El 11 de diciembre de 1985, el estadio Santiago Berabéu era una caldera de pasión. Se confiaba al máximo en el milagro. A pesar de las importantes ausencias por sanción, el equipo blanco lo bordó en todas sus líneas. Al descanso se llegó con una ilusionante ventaja de 2-0, los dos goles obra de Valdano. En el segundo tiempo, la afición se quedaba ronca con sus incansables gritos de ánimo. La pasión y el suspense crecían cuando Santillana, en dos certeros remates (minutos 78 y 90), logró que la más que probable gesta se convirtiera en realidad. Con el 4-0 en el marcador, la apoteósica noche resultó una de las memorables de la historia del Real Madrid. Al concluir el encuentro, durante 10 minutos continuó la ovación unánime de los espectadores que habían llenado el Bernabéu, mientras los jugadores eran incapaces de abandonar el terreno de juego.
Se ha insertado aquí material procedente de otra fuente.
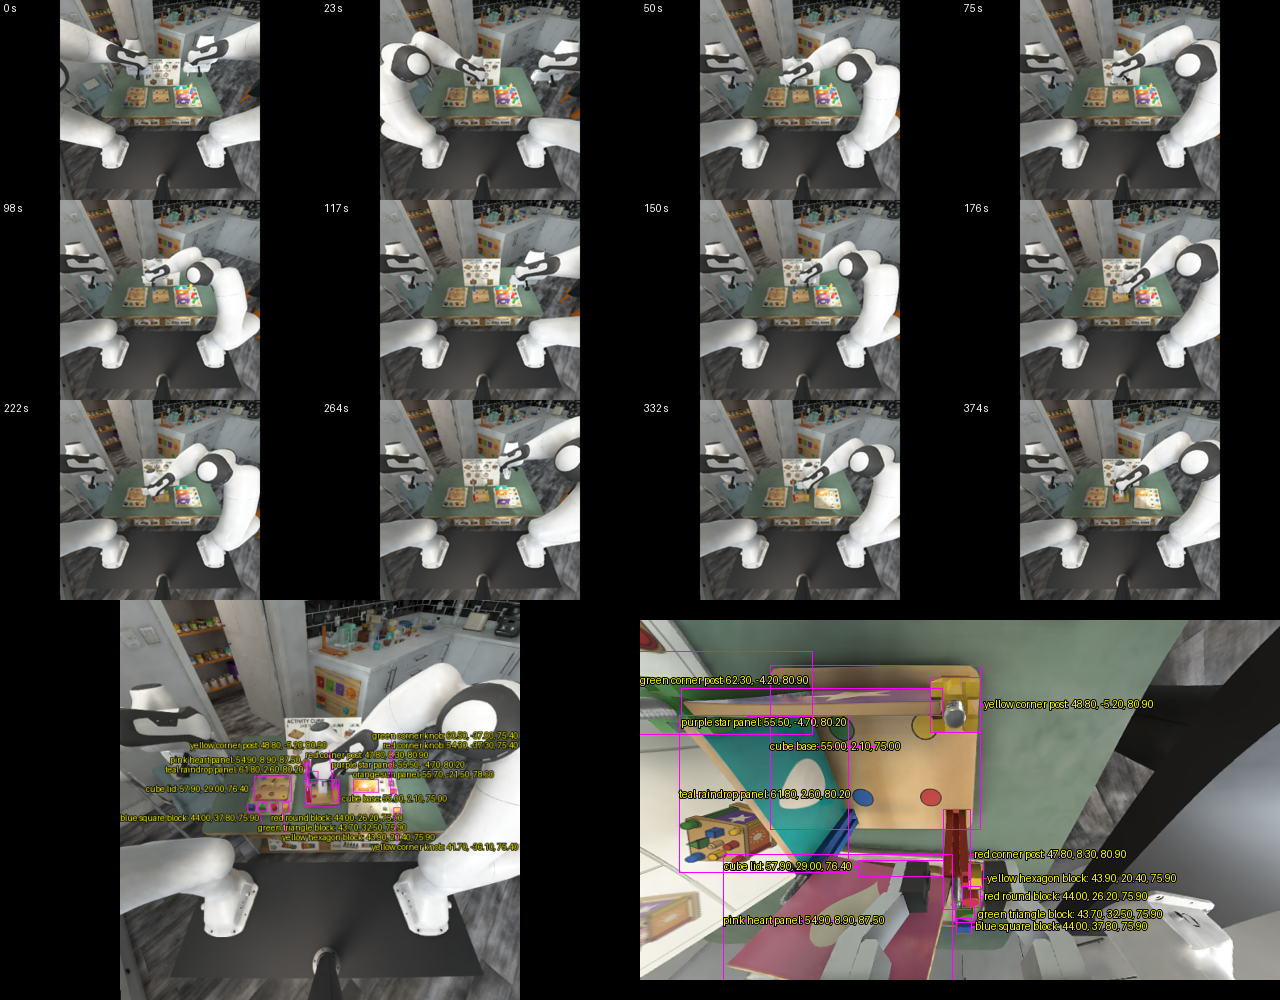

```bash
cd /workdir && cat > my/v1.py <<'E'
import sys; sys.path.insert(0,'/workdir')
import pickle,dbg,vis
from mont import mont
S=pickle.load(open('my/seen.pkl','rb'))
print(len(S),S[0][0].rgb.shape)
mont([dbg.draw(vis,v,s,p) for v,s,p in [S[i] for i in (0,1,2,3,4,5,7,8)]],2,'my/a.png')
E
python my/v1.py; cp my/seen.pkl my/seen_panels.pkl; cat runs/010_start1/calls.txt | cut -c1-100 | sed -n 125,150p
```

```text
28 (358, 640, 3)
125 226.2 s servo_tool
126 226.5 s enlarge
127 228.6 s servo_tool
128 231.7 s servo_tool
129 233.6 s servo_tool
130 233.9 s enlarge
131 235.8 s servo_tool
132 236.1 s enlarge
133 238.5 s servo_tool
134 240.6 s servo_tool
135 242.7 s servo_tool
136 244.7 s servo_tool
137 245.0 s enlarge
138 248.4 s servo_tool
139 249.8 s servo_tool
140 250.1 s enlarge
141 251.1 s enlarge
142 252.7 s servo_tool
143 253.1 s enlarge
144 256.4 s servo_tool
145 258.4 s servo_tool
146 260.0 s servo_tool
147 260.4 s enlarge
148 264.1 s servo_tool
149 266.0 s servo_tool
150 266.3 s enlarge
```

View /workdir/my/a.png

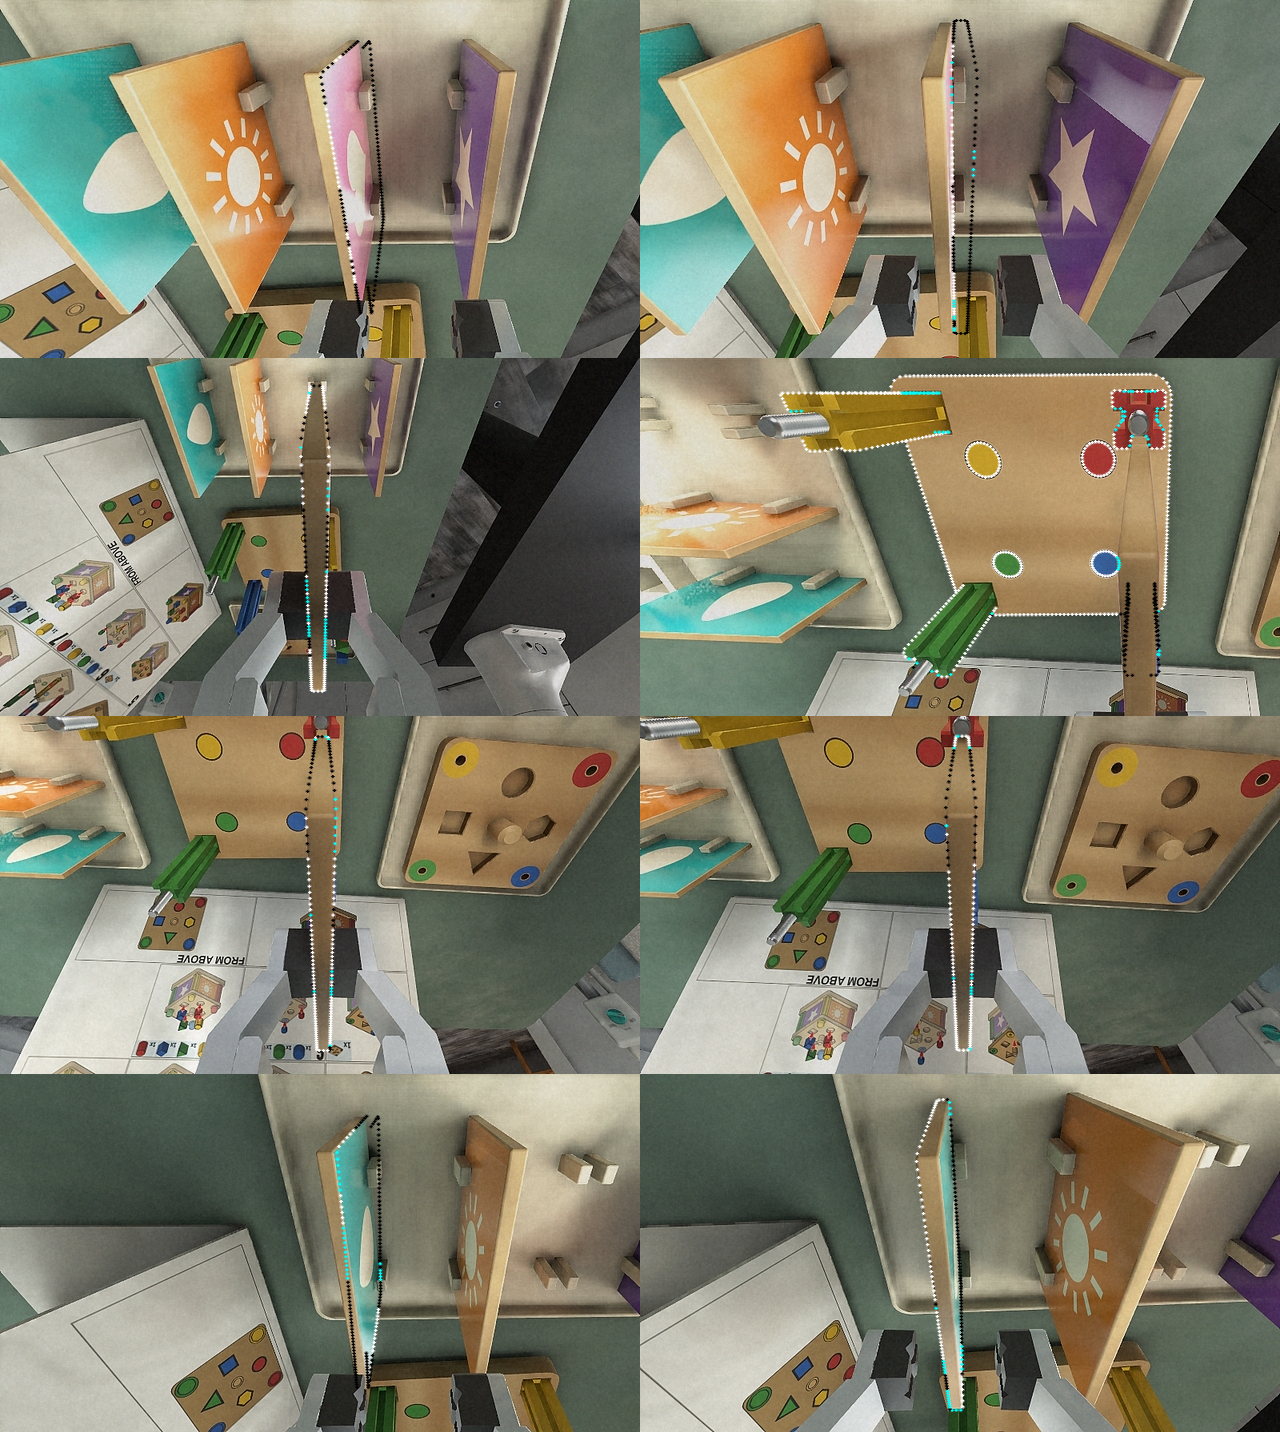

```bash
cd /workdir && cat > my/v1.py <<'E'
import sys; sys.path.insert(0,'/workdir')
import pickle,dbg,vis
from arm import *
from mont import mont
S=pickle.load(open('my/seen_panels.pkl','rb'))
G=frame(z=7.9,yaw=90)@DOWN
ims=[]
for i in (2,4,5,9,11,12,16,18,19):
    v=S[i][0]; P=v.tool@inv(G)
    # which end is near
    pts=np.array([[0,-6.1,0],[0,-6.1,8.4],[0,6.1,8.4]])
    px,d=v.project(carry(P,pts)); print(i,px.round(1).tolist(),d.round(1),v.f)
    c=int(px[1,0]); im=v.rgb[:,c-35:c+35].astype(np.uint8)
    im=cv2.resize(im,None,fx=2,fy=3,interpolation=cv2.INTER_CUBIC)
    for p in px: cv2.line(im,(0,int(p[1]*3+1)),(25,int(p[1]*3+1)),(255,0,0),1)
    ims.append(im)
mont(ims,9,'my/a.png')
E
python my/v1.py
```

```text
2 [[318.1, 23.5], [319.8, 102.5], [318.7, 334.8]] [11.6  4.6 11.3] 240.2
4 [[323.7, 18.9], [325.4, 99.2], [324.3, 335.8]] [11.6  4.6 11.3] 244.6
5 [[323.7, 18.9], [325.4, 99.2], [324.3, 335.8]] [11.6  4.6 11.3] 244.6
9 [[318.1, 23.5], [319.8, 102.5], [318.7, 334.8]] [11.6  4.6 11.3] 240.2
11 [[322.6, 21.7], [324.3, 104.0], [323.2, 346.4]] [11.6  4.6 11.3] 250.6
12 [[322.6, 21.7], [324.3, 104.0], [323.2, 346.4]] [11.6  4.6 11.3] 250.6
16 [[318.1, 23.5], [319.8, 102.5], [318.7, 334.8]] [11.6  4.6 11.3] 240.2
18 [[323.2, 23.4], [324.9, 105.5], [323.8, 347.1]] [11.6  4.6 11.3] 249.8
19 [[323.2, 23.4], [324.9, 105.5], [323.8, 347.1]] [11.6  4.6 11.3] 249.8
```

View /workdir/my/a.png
El escocés McGinlay fue el juez de la contienda y esta la formación madridista: Ochotorena; San José (Cholo, min. 76), Salguero, Maceda, Camacho; Juanito (Martín Vázquez, min. 89), Míchel, Gallego, Valdano; Butragueño y Santillana.

Con aquel recuerdo inolvidable y la visita del Wolfsburgo a Chamartín, Santillana puntualiza: “Los dos tantos que marqué ante el Borussia fueron de los más importantes en mi vida deportiva. La ventaja que trae el equipo alemán, el inesperado 2-0 en el partido de ida, se tiene que superar porque el Madrid tiene una plantilla con fabulosos jugadores. Si el Madrid juega mentalizado a tope, juega con tranquilidad y por las bandas, dejará en la cuneta al conjunto alemán”.

“Tampoco puedo olvidar cuando eliminamos al Inter la misma temporada en las semifinales de la Copa de la UEFA", recuerda Santillana. "En San Siro perdimos por 3-1 y en el Bernabéu la remontada también fue impresionante: ganamos al Inter 5-1. Al finalizar el encuentro en el campo italiano, camino de los vestuarios, los jugadores del Inter no paraban de reír. Fue cuando Juanito se dirigió a ellos y les dijo la famosa frase: '90 minuti en el Bernabéu son molto longo'. Hay que dejar en paz a Juanito, como ha dicho su hijo Roberto, y no hablar tanto de su espíritu en el terreno de juego. El espíritu del añorado Juan lo tenía todo el equipo”. A renglón seguido, añade: “La eliminatoria con el Wolfsburgo está complicada, pero el Madrid contará con una afición que le animará desde el primer minuto de juego, y seguirá en la Copa de Europa. ¿Si el equipo germano marca un gol? Pues muy sencillo: habrá que buscar con ahínco el cuarto tanto. Así se han escrito las remontadas en el Real Madrid”.

En similares términos se expresa Camacho. Al rememorar aquellos años, el exjugador madridista y exseleccionador nacional comenta que “el Madrid es muy superior al Wolfsburgo. Tiene futbolistas de talla mundial, lo que no teníamos nosotros, y mandará a su casa al conjunto alemán. Zidane habrá mentalizado a tope a los jugadores para solventar la papeleta, porque sabe que en este encuentro se juegan la temporada. Las dos derrotas seguidas del Barcelona han supuesto que el Madrid se vuelva a ilusionar e intentar ganar la Liga. Estoy convencido de que los aficionados llevarán en volandas al equipo y que resolverá la eliminatoria”.

Camacho: "Apuesto doble contra sencillo que el Madrid dejará fuera al Wolfsburgo. Lo contrario sería una gran sorpresa para todo el madridismo”

Para concluir, Camacho comenta que “tampoco es cuestión de sacar a relucir el 'espíritu Juanito'. Juan, desgraciadamente, hace muchos años que ya no está entre nosotros. ¡Claro que Juanito tenía un carácter y un espíritu innato de ganador! Virtudes que también demostrábamos todos sus compañeros. Estoy de acuerdo con lo que ha dicho su hijo Roberto: que se olviden de su padre, que le dejen en paz. Insisto: apuesto doble contra sencillo que el Madrid dejará fuera de la competición al Wolfsburgo. Lo contrario sería una gran sorpresa para todo el madridismo”.